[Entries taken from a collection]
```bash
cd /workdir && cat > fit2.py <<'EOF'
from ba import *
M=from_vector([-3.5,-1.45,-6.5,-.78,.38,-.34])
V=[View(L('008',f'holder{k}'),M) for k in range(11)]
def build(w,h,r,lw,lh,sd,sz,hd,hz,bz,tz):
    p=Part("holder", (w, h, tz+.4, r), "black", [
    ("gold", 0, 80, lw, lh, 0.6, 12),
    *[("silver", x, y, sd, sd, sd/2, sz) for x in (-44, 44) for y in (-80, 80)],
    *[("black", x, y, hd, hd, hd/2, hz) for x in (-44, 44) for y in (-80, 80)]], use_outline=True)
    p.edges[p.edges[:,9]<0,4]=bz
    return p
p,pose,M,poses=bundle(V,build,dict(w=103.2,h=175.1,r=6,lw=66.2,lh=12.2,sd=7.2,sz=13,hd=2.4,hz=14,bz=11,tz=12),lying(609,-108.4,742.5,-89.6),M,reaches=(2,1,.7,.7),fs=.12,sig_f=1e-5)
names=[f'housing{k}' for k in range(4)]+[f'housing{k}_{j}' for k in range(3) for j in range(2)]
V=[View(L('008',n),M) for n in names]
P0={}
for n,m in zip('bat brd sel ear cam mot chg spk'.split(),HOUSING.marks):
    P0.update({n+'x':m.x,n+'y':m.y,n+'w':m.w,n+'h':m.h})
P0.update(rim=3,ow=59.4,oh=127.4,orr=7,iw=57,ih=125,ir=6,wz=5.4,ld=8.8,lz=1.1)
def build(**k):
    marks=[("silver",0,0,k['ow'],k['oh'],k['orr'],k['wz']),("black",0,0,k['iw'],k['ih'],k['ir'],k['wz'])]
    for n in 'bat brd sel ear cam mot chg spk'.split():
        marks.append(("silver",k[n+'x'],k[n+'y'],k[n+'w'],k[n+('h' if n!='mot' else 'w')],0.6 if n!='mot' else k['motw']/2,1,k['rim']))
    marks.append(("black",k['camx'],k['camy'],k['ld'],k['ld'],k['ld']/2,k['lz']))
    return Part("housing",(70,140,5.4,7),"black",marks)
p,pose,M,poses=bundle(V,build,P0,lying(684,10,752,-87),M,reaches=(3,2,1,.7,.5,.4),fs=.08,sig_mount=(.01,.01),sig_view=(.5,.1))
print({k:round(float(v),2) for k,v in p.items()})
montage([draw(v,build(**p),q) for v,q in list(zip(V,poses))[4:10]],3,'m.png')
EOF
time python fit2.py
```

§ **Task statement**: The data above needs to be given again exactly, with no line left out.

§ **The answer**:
```bash
cd /workdir && cat > fit2.py <<'EOF'
from ba import *
M=from_vector([-3.5,-1.45,-6.5,-.78,.38,-.34])
V=[View(L('008',f'holder{k}'),M) for k in range(11)]
def build(w,h,r,lw,lh,sd,sz,hd,hz,bz,tz):
    p=Part("holder", (w, h, tz+.4, r), "black", [
    ("gold", 0, 80, lw, lh, 0.6, 12),
    *[("silver", x, y, sd, sd, sd/2, sz) for x in (-44, 44) for y in (-80, 80)],
    *[("black", x, y, hd, hd, hd/2, hz) for x in (-44, 44) for y in (-80, 80)]], use_outline=True)
    p.edges[p.edges[:,9]<0,4]=bz
    return p
p,pose,M,poses=bundle(V,build,dict(w=103.2,h=175.1,r=6,lw=66.2,lh=12.2,sd=7.2,sz=13,hd=2.4,hz=14,bz=11,tz=12),lying(609,-108.4,742.5,-89.6),M,reaches=(2,1,.7,.7),fs=.12,sig_f=1e-5)
names=[f'housing{k}' for k in range(4)]+[f'housing{k}_{j}' for k in range(3) for j in range(2)]
V=[View(L('008',n),M) for n in names]
P0={}
for n,m in zip('bat brd sel ear cam mot chg spk'.split(),HOUSING.marks):
    P0.update({n+'x':m.x,n+'y':m.y,n+'w':m.w,n+'h':m.h})
P0.update(rim=3,ow=59.4,oh=127.4,orr=7,iw=57,ih=125,ir=6,wz=5.4,ld=8.8,lz=1.1)
def build(**k):
    marks=[("silver",0,0,k['ow'],k['oh'],k['orr'],k['wz']),("black",0,0,k['iw'],k['ih'],k['ir'],k['wz'])]
    for n in 'bat brd sel ear cam mot chg spk'.split():
        marks.append(("silver",k[n+'x'],k[n+'y'],k[n+'w'],k[n+('h' if n!='mot' else 'w')],0.6 if n!='mot' else k['motw']/2,1,k['rim']))
    marks.append(("black",k['camx'],k['camy'],k['ld'],k['ld'],k['ld']/2,k['lz']))
    return Part("housing",(70,140,5.4,7),"black",marks)
p,pose,M,poses=bundle(V,build,P0,lying(684,10,752,-87),M,reaches=(3,2,1,.7,.5,.4),fs=.08,sig_mount=(.01,.01),sig_view=(.5,.1))
print({k:round(float(v),2) for k,v in p.items()})
montage([draw(v,build(**p),q) for v,q in list(zip(V,poses))[4:10]],3,'m.png')
EOF
time python fit2.py
```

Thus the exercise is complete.